Precision Air's rags to riches story
Precision Air Services Ltd. is an entrepreneurial brilliance at its high point. The airline known as PW in IATA two-letter codes is going places! Precision Air’s rags to riches story is the envy of East Africa aviation if not beyond. I, for example, cannot recall any airline in East Africa which came from a very humble background to grow into a formidable airline player and survive for a very long time like PW.

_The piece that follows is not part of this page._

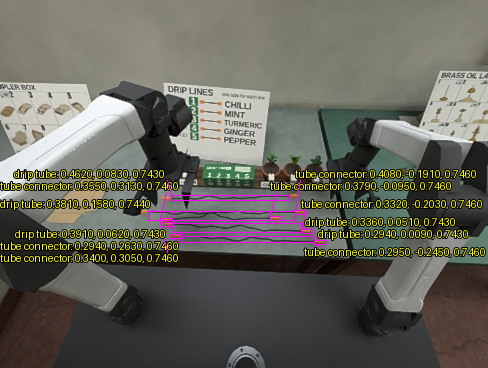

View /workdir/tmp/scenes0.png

Take for example, Regional Air of Kenya, partly owned by a once powerful and affluent former minister, Nicholas Biwott. This airline was at one time doing so well to the extent of even securing a franchise agreement from British Airways but could not thrive in a fiercely competitive environment in Kenya aviation industry and folded not long ago. Same goes for DAS Air Cargo, owned by a flamboyant Ugandan couple, Mr. and Mrs. Roy. From a small cargo airline outfit, DAS Air Cargo rose to claim Africa’s number one cargo airline until it was uncovered trying to cut corners on key aircraft maintenance programs by the European Union (EU) and was banned from flying into Europe. DAS Air tried to comply with EU requirements, but the damage was too much to recover, and in 2007, the airline caved in.
Precision Air Services is a brainchild of a very illustrious aviator, Mr. Michael Shirima. Mr. Shirima is a man with visionary ideas. He quit his job as director of operations in the formative stages of Air Tanzania Corporation (ATC) in the 1970s to start his small airline outfit based at Kilimanjaro International Airport to deal mainly in aerial spraying and later ventured into air charter operations using a Cesna 402 aircraft, particularly in the national parks and game reserves. Gradually, Precision Air diversified its services as a scheduled airline but mainly in tertiary markets like Arusha/Kilimanjaro-Zanzibar-Dar Es Salaam. As it gradually consolidated its market position and through exploitation of Air Tanzania’s weaknesses, Precision Air went full throttle to take the national airline head-on in key markets.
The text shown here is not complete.